Do you find Alignments useful in your games???

Perhaps this muddies the waters a bit, and perhaps not, but here is my take.

Alignment is a great system when used properly.

Proper use is NOT: "You can't do that because you're LG (or whatever)."

Proper use IS: "Because you have done this and that and this other, you are LG."

Also, there is a difference between Lg and lG and LG.

Basically, I allow players to pick from five alignments when generating their characters: LG, LN, NG, N, CG. I have found that CNs are disruptive and any of the evils is "off-limits" in my campaigns - as I have said before, my players are to play HEROES, not villains.
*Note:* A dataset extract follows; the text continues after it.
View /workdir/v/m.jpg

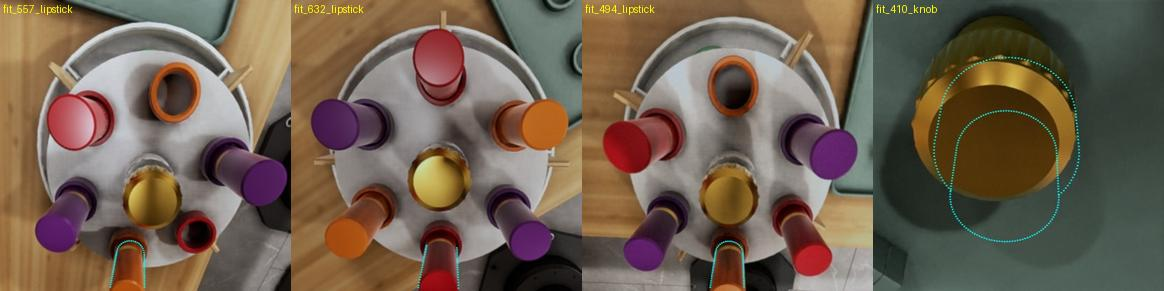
As the DM, I lay down what is G, E, L, and C. It is my world, therefore I am the arbiter of absolute morality for it (because in "default" D&D, the morality is absolute).

Alignment is an almost tangible force in my worlds, and characters can actually FEEL great concentrations of evil (and good, and law, and so on). I don't feel bad describing to players who are entering a temple that once belonged to a LG good and has since been overrun by a CE necromancer and his minions the eerie feeling of a place that had once been holy but has now been desecrated - the walls themselves fairly scream to the characters, "cleanse me or help me disappear!"

Further, those who are of a spiritual bent (e.g., clerics, paladins) can feel smaller concentrations of evil ("I sense a disturbance in the force...") they have a hard time surprising - or being surprised by - the BBEG without teleport spells and the like.

I find that this creates (for me and my players) a more epic, heroic atmosphere - when you can feel the evil around you as a palpable force, it makes for great storytelling.

Similarly, great places of magic power can be sensed by all, with wizards and especially sorcerers sometimes feeling great ebbs and flows in magic when great spells are cast.

In this kind of setting, everything becomes slightly larger-than-life... and nobody's surprised (or has their suspension of disbelief broken) when the slightly dim-witted LG fighter who picks up the BBEG's glowing purple sword with the demon eye embedded in the pommel receives an enormous jolt and has to fight off the tentacles that sprout from the hilt, trying to lacerate his hand.

Also, detect evil only reveals things that are actually powered by evil...so evil clerics, evil outsiders, etc. People who simply happen to have the evil alignment aren't revealed by it, so it's no sure-fire way of determining alignment.
Close to how I work it. If an evil character has supernatural abilities, s/he detects as evil. A cleric who is evil or who is granted spells by an evil god detects as evil.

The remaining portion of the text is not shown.